Selain mendorong kewirausahaan, Wakil Bupati juga menekankan pentingnya sinergi lintas perangkat daerah dalam mengatasi berbagai persoalan strategis, seperti pengangguran, kemiskinan, peningkatan kualitas kesehatan, serta dukungan terhadap program nasional. Salah satunya adalah program Sekolah Rakyat yang telah dilaksanakan di Bojonegoro dengan menjangkau 200 anak dari keluarga desil 1–4 secara gratis.

Sementara itu, Kepala Dinas Kepemudaan dan Olahraga Kabupaten Bojonegoro, Arief Nanang Sugianto, menjelaskan bahwa Forum Kewirausahaan Pemuda merupakan hasil reformasi dari wadah sebelumnya, Young Entrepreneurship Bojonegoro. Organisasi tersebut kini dilebur menjadi FKP agar lebih terintegrasi, terstruktur, dan berkelanjutan.

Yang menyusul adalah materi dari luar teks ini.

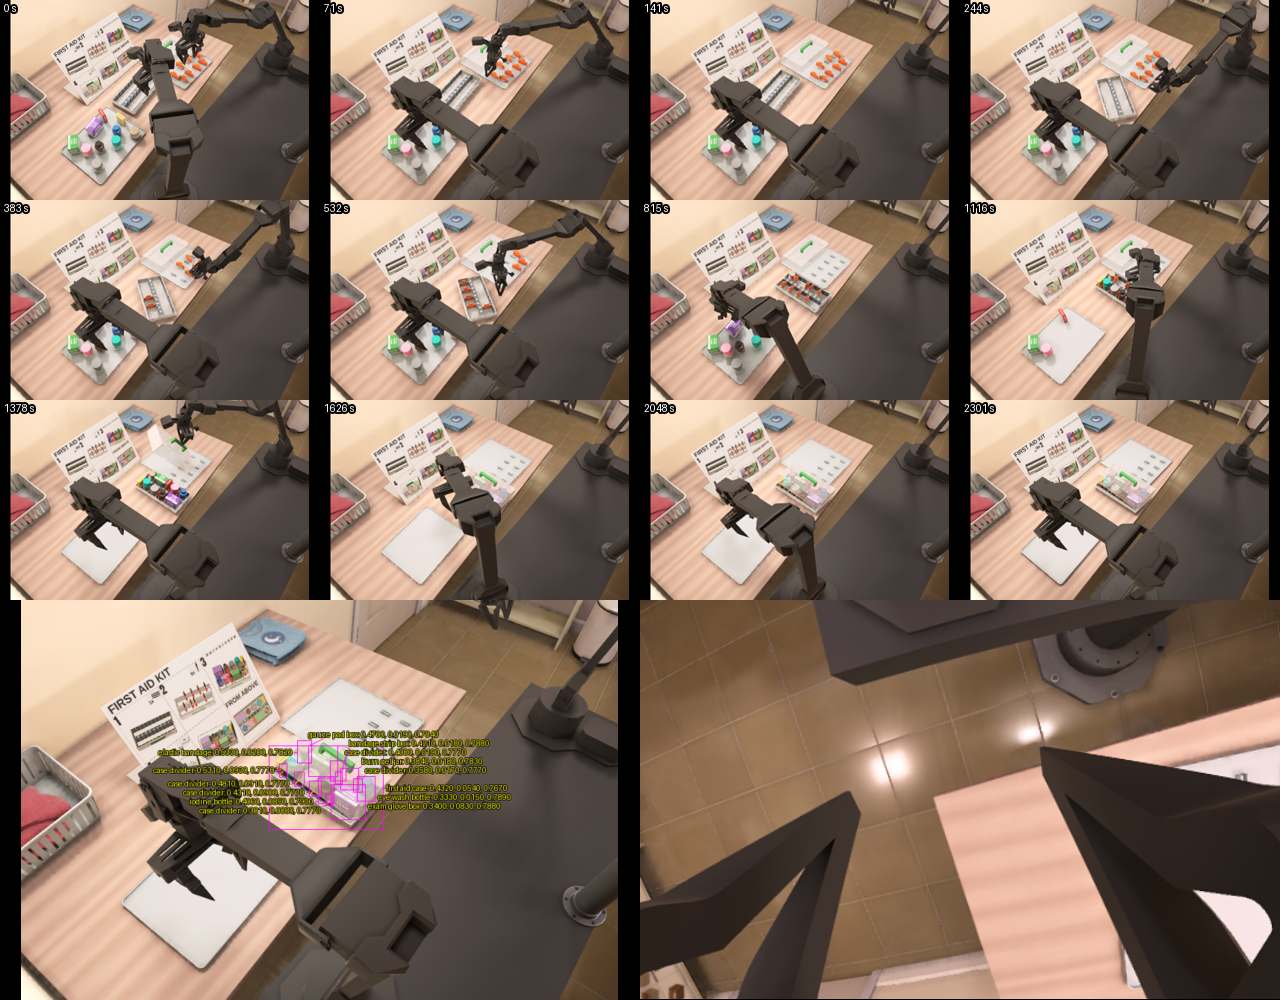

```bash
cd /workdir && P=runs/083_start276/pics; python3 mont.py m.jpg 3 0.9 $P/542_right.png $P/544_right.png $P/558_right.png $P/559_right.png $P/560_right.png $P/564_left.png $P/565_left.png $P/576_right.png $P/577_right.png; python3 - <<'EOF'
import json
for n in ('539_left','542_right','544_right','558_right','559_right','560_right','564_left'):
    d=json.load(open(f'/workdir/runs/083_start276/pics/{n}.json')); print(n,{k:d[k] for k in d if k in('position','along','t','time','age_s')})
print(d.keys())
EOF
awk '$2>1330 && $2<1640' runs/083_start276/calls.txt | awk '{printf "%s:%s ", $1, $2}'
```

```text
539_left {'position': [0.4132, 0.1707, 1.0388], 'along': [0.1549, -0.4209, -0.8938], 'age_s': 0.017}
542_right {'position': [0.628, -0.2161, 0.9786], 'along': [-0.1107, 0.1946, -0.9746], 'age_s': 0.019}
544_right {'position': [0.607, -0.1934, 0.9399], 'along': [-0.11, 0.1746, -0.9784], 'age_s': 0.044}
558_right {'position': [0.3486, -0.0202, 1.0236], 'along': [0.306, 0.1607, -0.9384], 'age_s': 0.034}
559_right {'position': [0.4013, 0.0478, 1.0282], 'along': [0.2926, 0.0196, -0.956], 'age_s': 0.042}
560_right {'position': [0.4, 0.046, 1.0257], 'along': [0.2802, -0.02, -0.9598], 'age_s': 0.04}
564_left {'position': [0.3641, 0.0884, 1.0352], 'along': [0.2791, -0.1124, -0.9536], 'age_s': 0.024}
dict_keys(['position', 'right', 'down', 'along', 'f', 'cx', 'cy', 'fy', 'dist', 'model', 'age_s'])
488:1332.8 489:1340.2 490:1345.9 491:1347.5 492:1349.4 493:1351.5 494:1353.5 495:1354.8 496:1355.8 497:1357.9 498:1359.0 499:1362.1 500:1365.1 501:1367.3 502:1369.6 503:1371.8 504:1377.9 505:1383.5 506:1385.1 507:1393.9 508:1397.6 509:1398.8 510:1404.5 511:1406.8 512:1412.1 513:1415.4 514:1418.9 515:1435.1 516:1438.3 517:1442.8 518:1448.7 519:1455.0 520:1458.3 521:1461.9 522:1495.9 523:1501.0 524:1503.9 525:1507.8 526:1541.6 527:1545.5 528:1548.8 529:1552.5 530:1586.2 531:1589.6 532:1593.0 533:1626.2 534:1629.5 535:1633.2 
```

“Pembentukan FKP ini bertujuan untuk meningkatkan Indeks Pembangunan Pemuda, memperkuat ekosistem kewirausahaan, serta mendorong kontribusi nyata pemuda dalam pertumbuhan ekonomi daerah dan pembangunan kepemudaan tahun 2026,” jelasnya.

Kegiatan yang dimulai pukul 09.30 WIB tersebut diawali dengan pembacaan doa dan penayangan video profil kewirausahaan pemuda Bojonegoro. Acara turut dihadiri kepala perangkat daerah atau yang mewakili, di antaranya Dinas Peternakan, Dinas PMD, Dinas Pertanian, Dinas Perindustrian dan Ketenagakerjaan, Dinas Pendidikan, serta Dinas Penanaman Modal dan PTSP.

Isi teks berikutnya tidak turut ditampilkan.